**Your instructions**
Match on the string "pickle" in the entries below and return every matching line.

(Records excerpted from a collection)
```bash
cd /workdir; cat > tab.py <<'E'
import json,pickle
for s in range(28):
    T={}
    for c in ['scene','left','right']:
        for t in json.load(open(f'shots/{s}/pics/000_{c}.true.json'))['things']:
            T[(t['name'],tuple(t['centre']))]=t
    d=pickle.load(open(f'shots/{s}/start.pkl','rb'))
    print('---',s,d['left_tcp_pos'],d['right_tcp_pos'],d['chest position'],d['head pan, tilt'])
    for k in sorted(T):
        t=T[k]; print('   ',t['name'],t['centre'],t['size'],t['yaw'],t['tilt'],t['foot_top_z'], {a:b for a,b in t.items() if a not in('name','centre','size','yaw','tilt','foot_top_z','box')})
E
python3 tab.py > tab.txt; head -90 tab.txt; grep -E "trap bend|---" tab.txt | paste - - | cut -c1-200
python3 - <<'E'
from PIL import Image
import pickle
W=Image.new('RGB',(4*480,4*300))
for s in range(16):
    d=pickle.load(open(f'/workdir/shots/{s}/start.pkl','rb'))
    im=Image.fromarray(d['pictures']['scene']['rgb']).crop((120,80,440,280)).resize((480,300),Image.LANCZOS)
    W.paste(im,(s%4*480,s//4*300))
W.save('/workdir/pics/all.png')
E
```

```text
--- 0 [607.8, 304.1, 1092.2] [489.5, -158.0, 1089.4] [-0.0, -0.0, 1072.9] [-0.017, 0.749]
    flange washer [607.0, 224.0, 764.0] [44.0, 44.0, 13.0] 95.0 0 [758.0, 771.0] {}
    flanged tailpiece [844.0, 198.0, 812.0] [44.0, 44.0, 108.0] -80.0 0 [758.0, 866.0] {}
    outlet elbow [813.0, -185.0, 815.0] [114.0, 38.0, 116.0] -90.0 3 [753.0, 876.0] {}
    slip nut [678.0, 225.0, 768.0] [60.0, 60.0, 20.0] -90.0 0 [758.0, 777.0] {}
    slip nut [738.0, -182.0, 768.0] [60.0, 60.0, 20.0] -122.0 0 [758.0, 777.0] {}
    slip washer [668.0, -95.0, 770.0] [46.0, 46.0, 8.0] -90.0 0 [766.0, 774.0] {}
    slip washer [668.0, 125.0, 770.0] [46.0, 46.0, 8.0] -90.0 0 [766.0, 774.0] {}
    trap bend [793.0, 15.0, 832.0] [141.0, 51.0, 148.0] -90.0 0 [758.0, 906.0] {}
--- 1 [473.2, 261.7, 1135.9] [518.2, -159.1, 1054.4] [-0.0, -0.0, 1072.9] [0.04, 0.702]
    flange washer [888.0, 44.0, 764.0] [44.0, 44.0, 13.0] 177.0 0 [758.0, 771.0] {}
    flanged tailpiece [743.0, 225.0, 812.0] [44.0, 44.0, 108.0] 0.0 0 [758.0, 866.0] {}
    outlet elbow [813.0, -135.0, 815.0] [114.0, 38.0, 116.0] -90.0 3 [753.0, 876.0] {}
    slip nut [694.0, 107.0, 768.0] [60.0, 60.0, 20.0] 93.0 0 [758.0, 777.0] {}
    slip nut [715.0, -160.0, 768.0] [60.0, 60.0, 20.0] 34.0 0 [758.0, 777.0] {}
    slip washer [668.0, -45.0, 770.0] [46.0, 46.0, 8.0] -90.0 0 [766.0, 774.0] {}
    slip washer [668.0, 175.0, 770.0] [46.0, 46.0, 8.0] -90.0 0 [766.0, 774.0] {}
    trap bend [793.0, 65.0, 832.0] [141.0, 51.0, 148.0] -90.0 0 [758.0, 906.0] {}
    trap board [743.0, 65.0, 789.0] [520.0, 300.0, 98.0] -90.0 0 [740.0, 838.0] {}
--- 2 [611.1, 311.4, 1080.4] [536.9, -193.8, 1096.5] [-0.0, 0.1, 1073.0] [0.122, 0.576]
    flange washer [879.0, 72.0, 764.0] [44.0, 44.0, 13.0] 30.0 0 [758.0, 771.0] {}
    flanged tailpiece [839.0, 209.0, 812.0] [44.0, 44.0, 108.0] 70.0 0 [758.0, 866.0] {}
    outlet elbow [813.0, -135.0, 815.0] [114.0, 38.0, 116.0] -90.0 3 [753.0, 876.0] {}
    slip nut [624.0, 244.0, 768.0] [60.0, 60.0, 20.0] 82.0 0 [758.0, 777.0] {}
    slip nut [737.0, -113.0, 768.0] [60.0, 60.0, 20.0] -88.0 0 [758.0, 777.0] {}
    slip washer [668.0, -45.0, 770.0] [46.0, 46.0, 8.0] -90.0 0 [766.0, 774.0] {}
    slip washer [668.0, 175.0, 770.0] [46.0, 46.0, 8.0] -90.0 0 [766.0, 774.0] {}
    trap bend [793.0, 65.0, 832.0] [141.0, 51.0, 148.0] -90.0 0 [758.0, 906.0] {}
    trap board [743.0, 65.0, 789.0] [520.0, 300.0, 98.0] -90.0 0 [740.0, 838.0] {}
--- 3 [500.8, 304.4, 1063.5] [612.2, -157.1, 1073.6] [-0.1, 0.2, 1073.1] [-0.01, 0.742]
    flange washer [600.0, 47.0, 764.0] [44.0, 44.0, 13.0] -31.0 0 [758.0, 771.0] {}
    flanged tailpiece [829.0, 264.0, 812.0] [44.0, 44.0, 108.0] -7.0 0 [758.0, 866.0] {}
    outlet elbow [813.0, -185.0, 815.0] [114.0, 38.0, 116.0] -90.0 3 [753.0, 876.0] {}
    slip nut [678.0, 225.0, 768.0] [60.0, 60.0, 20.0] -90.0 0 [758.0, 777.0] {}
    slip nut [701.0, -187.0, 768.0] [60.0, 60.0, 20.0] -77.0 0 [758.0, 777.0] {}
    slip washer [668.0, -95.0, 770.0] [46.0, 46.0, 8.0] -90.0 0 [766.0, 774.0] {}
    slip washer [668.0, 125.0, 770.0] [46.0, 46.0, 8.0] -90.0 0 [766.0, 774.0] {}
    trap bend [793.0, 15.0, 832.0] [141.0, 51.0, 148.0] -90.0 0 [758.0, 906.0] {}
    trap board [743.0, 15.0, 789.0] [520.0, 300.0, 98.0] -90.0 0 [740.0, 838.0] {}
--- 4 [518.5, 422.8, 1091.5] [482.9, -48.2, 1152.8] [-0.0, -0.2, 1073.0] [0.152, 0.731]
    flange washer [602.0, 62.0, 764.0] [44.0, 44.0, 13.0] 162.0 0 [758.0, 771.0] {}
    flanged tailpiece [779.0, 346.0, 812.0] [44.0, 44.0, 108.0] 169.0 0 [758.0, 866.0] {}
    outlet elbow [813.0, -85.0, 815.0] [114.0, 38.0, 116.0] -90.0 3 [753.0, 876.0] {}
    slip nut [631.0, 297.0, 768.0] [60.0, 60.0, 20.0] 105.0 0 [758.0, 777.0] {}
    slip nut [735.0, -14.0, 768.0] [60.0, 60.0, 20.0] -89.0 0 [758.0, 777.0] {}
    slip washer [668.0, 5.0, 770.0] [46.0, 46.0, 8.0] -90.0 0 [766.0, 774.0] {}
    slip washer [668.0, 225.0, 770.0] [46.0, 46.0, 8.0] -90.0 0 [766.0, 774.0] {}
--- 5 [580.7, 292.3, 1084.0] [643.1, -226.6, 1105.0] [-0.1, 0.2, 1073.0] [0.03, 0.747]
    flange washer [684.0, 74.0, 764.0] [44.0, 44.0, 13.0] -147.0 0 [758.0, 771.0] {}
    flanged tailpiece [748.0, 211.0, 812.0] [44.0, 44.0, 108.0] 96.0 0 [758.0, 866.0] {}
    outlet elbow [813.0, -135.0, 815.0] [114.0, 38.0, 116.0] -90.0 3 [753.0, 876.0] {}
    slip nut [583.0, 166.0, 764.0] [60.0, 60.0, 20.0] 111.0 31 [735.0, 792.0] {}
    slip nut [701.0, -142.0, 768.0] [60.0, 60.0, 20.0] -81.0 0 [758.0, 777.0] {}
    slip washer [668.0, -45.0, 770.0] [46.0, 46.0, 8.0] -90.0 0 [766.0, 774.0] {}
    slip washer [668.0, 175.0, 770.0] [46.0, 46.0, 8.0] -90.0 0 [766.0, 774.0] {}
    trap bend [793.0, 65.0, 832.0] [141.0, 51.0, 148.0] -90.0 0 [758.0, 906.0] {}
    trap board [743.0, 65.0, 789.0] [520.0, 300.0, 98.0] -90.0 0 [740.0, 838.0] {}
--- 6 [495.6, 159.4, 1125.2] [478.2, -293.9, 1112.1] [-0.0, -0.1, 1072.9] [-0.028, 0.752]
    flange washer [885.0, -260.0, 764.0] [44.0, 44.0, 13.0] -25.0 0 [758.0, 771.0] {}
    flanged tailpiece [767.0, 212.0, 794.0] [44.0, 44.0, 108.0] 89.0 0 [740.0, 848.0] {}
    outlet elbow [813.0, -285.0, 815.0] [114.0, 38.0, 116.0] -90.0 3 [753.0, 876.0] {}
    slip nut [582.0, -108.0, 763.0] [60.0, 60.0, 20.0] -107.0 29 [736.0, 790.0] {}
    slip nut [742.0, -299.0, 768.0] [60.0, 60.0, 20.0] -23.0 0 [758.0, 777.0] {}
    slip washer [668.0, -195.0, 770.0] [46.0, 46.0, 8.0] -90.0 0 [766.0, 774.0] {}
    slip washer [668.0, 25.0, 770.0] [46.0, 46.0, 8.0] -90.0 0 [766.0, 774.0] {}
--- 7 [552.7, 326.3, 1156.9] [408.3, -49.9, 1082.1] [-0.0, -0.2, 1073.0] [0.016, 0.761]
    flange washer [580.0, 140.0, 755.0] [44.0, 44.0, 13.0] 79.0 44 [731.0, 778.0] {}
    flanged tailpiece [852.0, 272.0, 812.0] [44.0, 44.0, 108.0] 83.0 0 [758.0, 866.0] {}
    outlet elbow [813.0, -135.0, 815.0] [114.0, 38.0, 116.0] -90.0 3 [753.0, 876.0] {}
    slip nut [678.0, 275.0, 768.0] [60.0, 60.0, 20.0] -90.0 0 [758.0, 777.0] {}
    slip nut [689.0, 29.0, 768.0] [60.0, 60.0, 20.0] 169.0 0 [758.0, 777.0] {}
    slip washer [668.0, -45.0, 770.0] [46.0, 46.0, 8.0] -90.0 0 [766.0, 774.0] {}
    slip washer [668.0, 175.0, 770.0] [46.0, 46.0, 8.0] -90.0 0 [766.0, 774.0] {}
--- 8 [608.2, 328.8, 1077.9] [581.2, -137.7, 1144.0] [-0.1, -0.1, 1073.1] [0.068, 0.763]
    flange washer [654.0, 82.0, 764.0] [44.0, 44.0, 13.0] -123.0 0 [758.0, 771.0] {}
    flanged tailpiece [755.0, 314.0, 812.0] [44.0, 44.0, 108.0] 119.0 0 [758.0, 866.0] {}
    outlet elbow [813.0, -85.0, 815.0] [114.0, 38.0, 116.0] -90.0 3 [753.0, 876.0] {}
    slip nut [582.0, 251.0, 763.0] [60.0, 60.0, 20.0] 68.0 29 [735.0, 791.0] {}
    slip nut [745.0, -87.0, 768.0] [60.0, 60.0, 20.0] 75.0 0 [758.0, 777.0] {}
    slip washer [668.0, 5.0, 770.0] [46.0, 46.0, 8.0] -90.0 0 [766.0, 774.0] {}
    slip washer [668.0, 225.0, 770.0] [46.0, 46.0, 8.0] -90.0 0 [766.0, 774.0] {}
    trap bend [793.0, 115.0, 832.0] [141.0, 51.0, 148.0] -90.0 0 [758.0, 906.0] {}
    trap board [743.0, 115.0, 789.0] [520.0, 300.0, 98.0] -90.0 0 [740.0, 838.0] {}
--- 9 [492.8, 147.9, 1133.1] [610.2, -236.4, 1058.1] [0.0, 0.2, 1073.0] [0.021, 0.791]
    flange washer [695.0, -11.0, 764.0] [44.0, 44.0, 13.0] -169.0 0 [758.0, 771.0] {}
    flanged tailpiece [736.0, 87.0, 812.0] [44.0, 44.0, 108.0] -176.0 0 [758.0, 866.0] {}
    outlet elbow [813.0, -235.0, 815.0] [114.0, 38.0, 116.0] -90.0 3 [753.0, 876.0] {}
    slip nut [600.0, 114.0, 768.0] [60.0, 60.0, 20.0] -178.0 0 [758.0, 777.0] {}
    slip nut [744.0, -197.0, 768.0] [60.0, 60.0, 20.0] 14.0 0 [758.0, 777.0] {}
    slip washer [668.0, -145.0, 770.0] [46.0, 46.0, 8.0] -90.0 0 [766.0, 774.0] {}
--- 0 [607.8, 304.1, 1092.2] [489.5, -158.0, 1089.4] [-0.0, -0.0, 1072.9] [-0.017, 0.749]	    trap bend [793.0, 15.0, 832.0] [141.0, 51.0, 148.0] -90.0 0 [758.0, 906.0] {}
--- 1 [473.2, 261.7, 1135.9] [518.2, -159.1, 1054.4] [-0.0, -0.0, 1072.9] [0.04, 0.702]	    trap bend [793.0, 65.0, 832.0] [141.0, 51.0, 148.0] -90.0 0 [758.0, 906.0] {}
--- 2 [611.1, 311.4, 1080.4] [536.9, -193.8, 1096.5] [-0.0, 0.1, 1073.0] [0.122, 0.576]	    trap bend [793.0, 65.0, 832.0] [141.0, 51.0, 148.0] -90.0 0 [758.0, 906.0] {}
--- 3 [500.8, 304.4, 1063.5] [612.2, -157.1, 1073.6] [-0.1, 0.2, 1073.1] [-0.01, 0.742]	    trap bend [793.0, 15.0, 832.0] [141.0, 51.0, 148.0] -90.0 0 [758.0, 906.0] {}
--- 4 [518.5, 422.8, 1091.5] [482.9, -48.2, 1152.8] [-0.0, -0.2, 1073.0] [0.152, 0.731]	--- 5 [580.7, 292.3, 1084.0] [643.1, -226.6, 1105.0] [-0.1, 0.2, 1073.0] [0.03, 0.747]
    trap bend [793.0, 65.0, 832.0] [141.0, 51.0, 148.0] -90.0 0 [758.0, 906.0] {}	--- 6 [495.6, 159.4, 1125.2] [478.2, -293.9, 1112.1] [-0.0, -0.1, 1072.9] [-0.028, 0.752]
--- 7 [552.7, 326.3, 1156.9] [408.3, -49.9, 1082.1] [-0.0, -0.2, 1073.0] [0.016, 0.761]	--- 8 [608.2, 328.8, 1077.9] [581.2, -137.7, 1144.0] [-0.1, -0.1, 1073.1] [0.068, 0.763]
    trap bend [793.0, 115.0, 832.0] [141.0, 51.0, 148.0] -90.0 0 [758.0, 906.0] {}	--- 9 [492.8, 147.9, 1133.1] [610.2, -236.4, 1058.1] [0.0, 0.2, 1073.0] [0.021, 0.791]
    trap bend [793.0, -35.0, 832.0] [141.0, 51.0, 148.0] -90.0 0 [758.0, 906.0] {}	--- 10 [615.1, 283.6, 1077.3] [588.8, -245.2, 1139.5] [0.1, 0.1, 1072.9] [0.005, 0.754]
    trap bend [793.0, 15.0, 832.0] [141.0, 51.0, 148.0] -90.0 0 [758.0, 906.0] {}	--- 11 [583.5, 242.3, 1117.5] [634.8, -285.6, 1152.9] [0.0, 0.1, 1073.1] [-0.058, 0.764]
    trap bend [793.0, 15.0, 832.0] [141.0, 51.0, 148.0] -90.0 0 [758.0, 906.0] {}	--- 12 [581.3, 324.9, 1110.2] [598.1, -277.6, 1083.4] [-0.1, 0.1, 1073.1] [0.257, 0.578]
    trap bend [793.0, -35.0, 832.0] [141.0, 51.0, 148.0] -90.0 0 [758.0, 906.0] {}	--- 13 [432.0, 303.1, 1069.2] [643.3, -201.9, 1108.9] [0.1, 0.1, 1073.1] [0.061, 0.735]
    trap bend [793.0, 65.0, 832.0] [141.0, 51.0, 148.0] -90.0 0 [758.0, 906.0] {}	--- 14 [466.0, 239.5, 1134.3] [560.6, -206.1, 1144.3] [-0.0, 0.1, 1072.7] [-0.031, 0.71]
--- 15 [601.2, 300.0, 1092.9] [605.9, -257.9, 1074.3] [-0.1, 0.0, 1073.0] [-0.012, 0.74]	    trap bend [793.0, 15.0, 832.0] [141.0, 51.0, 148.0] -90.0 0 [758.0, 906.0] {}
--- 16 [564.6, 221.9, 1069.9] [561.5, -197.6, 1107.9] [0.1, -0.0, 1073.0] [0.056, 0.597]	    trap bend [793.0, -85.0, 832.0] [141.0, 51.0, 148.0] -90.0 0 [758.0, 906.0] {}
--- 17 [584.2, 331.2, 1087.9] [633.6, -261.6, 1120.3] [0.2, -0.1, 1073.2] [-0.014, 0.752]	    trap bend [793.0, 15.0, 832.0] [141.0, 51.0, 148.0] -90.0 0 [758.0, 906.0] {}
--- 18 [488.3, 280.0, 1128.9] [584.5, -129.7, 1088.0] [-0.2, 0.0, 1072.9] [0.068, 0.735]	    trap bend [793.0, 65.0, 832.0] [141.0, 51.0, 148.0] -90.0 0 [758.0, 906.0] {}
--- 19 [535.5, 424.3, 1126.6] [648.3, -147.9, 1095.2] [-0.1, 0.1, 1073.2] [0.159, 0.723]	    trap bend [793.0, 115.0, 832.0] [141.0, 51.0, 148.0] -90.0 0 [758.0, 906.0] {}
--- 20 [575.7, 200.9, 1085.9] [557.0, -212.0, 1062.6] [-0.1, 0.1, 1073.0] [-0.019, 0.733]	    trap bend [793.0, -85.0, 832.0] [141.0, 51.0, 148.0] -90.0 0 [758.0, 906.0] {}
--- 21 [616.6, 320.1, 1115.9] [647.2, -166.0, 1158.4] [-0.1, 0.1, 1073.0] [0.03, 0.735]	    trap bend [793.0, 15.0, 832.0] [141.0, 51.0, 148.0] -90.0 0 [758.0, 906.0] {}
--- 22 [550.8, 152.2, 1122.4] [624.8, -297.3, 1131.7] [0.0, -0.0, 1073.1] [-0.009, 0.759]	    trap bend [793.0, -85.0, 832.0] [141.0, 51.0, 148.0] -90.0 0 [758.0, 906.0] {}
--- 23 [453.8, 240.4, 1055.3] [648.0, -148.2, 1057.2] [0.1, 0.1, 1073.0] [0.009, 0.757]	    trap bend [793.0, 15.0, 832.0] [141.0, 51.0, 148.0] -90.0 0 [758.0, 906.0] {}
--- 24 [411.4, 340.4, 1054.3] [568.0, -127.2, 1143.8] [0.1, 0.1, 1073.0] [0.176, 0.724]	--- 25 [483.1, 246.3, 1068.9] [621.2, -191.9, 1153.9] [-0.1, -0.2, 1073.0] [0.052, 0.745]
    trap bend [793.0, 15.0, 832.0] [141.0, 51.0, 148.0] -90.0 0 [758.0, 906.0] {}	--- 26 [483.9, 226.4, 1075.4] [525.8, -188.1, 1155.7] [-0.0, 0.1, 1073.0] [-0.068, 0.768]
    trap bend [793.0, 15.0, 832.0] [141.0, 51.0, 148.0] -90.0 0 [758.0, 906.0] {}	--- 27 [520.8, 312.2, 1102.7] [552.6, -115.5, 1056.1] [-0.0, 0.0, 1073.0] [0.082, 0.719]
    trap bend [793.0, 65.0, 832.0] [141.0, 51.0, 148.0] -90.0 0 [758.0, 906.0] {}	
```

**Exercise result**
import json,pickle
    d=pickle.load(open(f'shots/{s}/start.pkl','rb'))
import pickle
    d=pickle.load(open(f'/workdir/shots/{s}/start.pkl','rb'))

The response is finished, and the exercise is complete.